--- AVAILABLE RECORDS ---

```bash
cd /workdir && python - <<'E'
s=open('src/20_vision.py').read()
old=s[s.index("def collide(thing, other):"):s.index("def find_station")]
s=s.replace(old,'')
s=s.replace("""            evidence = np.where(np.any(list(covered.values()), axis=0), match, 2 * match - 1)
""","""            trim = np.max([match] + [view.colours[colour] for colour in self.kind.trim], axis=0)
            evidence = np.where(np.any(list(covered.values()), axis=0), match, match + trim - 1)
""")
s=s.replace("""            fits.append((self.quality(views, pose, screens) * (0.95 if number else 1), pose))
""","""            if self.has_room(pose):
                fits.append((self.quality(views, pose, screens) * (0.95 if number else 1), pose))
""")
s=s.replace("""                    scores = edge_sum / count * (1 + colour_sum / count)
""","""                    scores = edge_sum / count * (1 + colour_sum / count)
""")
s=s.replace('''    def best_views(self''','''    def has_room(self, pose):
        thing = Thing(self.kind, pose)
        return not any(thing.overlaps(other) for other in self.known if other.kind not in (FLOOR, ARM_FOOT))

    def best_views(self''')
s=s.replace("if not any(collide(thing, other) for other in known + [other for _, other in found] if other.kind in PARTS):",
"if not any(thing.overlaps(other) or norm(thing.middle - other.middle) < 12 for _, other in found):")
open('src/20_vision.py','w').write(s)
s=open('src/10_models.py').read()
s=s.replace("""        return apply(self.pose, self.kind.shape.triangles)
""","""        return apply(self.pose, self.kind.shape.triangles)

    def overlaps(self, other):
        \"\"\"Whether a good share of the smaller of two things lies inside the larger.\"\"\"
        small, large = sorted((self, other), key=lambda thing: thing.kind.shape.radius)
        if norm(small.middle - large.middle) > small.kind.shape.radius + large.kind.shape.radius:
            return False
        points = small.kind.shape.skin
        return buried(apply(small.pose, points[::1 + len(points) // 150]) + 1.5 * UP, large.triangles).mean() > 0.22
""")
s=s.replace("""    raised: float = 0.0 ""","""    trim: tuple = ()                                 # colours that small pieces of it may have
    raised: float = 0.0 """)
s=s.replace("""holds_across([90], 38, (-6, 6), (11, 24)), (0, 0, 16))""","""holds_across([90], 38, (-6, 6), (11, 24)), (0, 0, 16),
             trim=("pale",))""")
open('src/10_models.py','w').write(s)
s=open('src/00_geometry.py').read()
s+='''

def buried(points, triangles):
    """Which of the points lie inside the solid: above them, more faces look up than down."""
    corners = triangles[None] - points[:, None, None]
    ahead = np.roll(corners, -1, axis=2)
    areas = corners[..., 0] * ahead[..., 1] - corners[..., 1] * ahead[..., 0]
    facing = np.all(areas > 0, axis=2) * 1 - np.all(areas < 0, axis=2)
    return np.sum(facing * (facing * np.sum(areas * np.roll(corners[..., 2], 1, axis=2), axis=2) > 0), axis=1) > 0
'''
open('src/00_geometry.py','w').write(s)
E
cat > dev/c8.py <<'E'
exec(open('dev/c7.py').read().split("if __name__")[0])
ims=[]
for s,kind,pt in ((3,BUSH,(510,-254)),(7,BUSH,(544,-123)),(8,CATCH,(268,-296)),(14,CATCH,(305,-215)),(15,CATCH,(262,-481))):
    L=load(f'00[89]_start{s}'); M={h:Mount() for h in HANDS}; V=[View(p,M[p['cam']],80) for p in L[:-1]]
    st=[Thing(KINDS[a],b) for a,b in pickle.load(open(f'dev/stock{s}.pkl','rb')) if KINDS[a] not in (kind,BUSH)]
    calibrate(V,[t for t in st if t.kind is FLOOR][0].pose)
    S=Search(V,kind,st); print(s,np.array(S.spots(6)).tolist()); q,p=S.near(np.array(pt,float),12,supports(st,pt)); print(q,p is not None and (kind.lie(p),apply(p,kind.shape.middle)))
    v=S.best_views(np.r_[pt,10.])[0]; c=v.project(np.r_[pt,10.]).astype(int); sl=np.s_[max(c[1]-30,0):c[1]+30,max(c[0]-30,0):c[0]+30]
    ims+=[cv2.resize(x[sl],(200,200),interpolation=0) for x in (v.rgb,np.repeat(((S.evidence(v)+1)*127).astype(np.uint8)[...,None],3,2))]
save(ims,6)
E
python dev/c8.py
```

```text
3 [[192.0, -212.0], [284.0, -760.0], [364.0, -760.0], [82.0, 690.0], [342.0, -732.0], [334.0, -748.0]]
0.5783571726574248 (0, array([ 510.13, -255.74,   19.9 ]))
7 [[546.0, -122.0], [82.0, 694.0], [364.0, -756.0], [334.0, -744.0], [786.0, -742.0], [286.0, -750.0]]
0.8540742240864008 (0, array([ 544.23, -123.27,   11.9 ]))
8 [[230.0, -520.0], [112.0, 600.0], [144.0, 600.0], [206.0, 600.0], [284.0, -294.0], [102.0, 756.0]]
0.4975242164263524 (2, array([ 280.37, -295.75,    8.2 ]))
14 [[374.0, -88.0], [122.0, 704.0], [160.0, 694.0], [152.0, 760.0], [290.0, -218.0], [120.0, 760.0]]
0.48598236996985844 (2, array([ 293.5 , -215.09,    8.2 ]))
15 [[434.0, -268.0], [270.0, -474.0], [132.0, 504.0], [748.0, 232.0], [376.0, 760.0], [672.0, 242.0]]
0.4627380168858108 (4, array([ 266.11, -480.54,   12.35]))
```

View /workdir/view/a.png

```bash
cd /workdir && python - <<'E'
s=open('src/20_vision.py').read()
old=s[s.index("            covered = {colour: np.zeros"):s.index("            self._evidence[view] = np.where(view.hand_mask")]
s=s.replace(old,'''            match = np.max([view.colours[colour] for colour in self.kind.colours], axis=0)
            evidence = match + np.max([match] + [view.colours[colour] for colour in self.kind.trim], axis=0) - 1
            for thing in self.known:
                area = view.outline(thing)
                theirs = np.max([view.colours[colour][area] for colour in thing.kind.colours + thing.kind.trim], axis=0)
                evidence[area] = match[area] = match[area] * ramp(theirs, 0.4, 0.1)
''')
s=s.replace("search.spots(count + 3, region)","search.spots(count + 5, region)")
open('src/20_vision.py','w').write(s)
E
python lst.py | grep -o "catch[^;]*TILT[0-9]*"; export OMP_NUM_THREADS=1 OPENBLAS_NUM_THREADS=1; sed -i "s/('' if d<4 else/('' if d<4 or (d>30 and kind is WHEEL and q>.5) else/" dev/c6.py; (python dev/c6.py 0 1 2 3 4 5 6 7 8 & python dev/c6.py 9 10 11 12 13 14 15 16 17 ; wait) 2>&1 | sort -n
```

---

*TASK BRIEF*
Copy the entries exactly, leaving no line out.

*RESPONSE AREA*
```bash
cd /workdir && python - <<'E'
s=open('src/20_vision.py').read()
old=s[s.index("def collide(thing, other):"):s.index("def find_station")]
s=s.replace(old,'')
s=s.replace("""            evidence = np.where(np.any(list(covered.values()), axis=0), match, 2 * match - 1)
""","""            trim = np.max([match] + [view.colours[colour] for colour in self.kind.trim], axis=0)
            evidence = np.where(np.any(list(covered.values()), axis=0), match, match + trim - 1)
""")
s=s.replace("""            fits.append((self.quality(views, pose, screens) * (0.95 if number else 1), pose))
""","""            if self.has_room(pose):
                fits.append((self.quality(views, pose, screens) * (0.95 if number else 1), pose))
""")
s=s.replace("""                    scores = edge_sum / count * (1 + colour_sum / count)
""","""                    scores = edge_sum / count * (1 + colour_sum / count)
""")
s=s.replace('''    def best_views(self''','''    def has_room(self, pose):
        thing = Thing(self.kind, pose)
        return not any(thing.overlaps(other) for other in self.known if other.kind not in (FLOOR, ARM_FOOT))

    def best_views(self''')
s=s.replace("if not any(collide(thing, other) for other in known + [other for _, other in found] if other.kind in PARTS):",
"if not any(thing.overlaps(other) or norm(thing.middle - other.middle) < 12 for _, other in found):")
open('src/20_vision.py','w').write(s)
s=open('src/10_models.py').read()
s=s.replace("""        return apply(self.pose, self.kind.shape.triangles)
""","""        return apply(self.pose, self.kind.shape.triangles)

    def overlaps(self, other):
        \"\"\"Whether a good share of the smaller of two things lies inside the larger.\"\"\"
        small, large = sorted((self, other), key=lambda thing: thing.kind.shape.radius)
        if norm(small.middle - large.middle) > small.kind.shape.radius + large.kind.shape.radius:
            return False
        points = small.kind.shape.skin
        return buried(apply(small.pose, points[::1 + len(points) // 150]) + 1.5 * UP, large.triangles).mean() > 0.22
""")
s=s.replace("""    raised: float = 0.0 ""","""    trim: tuple = ()                                 # colours that small pieces of it may have
    raised: float = 0.0 """)
s=s.replace("""holds_across([90], 38, (-6, 6), (11, 24)), (0, 0, 16))""","""holds_across([90], 38, (-6, 6), (11, 24)), (0, 0, 16),
             trim=("pale",))""")
open('src/10_models.py','w').write(s)
s=open('src/00_geometry.py').read()
s+='''

def buried(points, triangles):
    """Which of the points lie inside the solid: above them, more faces look up than down."""
    corners = triangles[None] - points[:, None, None]
    ahead = np.roll(corners, -1, axis=2)
    areas = corners[..., 0] * ahead[..., 1] - corners[..., 1] * ahead[..., 0]
    facing = np.all(areas > 0, axis=2) * 1 - np.all(areas < 0, axis=2)
    return np.sum(facing * (facing * np.sum(areas * np.roll(corners[..., 2], 1, axis=2), axis=2) > 0), axis=1) > 0
'''
open('src/00_geometry.py','w').write(s)
E
cat > dev/c8.py <<'E'
exec(open('dev/c7.py').read().split("if __name__")[0])
ims=[]
for s,kind,pt in ((3,BUSH,(510,-254)),(7,BUSH,(544,-123)),(8,CATCH,(268,-296)),(14,CATCH,(305,-215)),(15,CATCH,(262,-481))):
    L=load(f'00[89]_start{s}'); M={h:Mount() for h in HANDS}; V=[View(p,M[p['cam']],80) for p in L[:-1]]
    st=[Thing(KINDS[a],b) for a,b in pickle.load(open(f'dev/stock{s}.pkl','rb')) if KINDS[a] not in (kind,BUSH)]
    calibrate(V,[t for t in st if t.kind is FLOOR][0].pose)
    S=Search(V,kind,st); print(s,np.array(S.spots(6)).tolist()); q,p=S.near(np.array(pt,float),12,supports(st,pt)); print(q,p is not None and (kind.lie(p),apply(p,kind.shape.middle)))
    v=S.best_views(np.r_[pt,10.])[0]; c=v.project(np.r_[pt,10.]).astype(int); sl=np.s_[max(c[1]-30,0):c[1]+30,max(c[0]-30,0):c[0]+30]
    ims+=[cv2.resize(x[sl],(200,200),interpolation=0) for x in (v.rgb,np.repeat(((S.evidence(v)+1)*127).astype(np.uint8)[...,None],3,2))]
save(ims,6)
E
python dev/c8.py
```

```text
3 [[192.0, -212.0], [284.0, -760.0], [364.0, -760.0], [82.0, 690.0], [342.0, -732.0], [334.0, -748.0]]
0.5783571726574248 (0, array([ 510.13, -255.74,   19.9 ]))
7 [[546.0, -122.0], [82.0, 694.0], [364.0, -756.0], [334.0, -744.0], [786.0, -742.0], [286.0, -750.0]]
0.8540742240864008 (0, array([ 544.23, -123.27,   11.9 ]))
8 [[230.0, -520.0], [112.0, 600.0], [144.0, 600.0], [206.0, 600.0], [284.0, -294.0], [102.0, 756.0]]
0.4975242164263524 (2, array([ 280.37, -295.75,    8.2 ]))
14 [[374.0, -88.0], [122.0, 704.0], [160.0, 694.0], [152.0, 760.0], [290.0, -218.0], [120.0, 760.0]]
0.48598236996985844 (2, array([ 293.5 , -215.09,    8.2 ]))
15 [[434.0, -268.0], [270.0, -474.0], [132.0, 504.0], [748.0, 232.0], [376.0, 760.0], [672.0, 242.0]]
0.4627380168858108 (4, array([ 266.11, -480.54,   12.35]))
```

View /workdir/view/a.png

```bash
cd /workdir && python - <<'E'
s=open('src/20_vision.py').read()
old=s[s.index("            covered = {colour: np.zeros"):s.index("            self._evidence[view] = np.where(view.hand_mask")]
s=s.replace(old,'''            match = np.max([view.colours[colour] for colour in self.kind.colours], axis=0)
            evidence = match + np.max([match] + [view.colours[colour] for colour in self.kind.trim], axis=0) - 1
            for thing in self.known:
                area = view.outline(thing)
                theirs = np.max([view.colours[colour][area] for colour in thing.kind.colours + thing.kind.trim], axis=0)
                evidence[area] = match[area] = match[area] * ramp(theirs, 0.4, 0.1)
''')
s=s.replace("search.spots(count + 3, region)","search.spots(count + 5, region)")
open('src/20_vision.py','w').write(s)
E
python lst.py | grep -o "catch[^;]*TILT[0-9]*"; export OMP_NUM_THREADS=1 OPENBLAS_NUM_THREADS=1; sed -i "s/('' if d<4 else/('' if d<4 or (d>30 and kind is WHEEL and q>.5) else/" dev/c6.py; (python dev/c6.py 0 1 2 3 4 5 6 7 8 & python dev/c6.py 9 10 11 12 13 14 15 16 17 ; wait) 2>&1 | sort -n
```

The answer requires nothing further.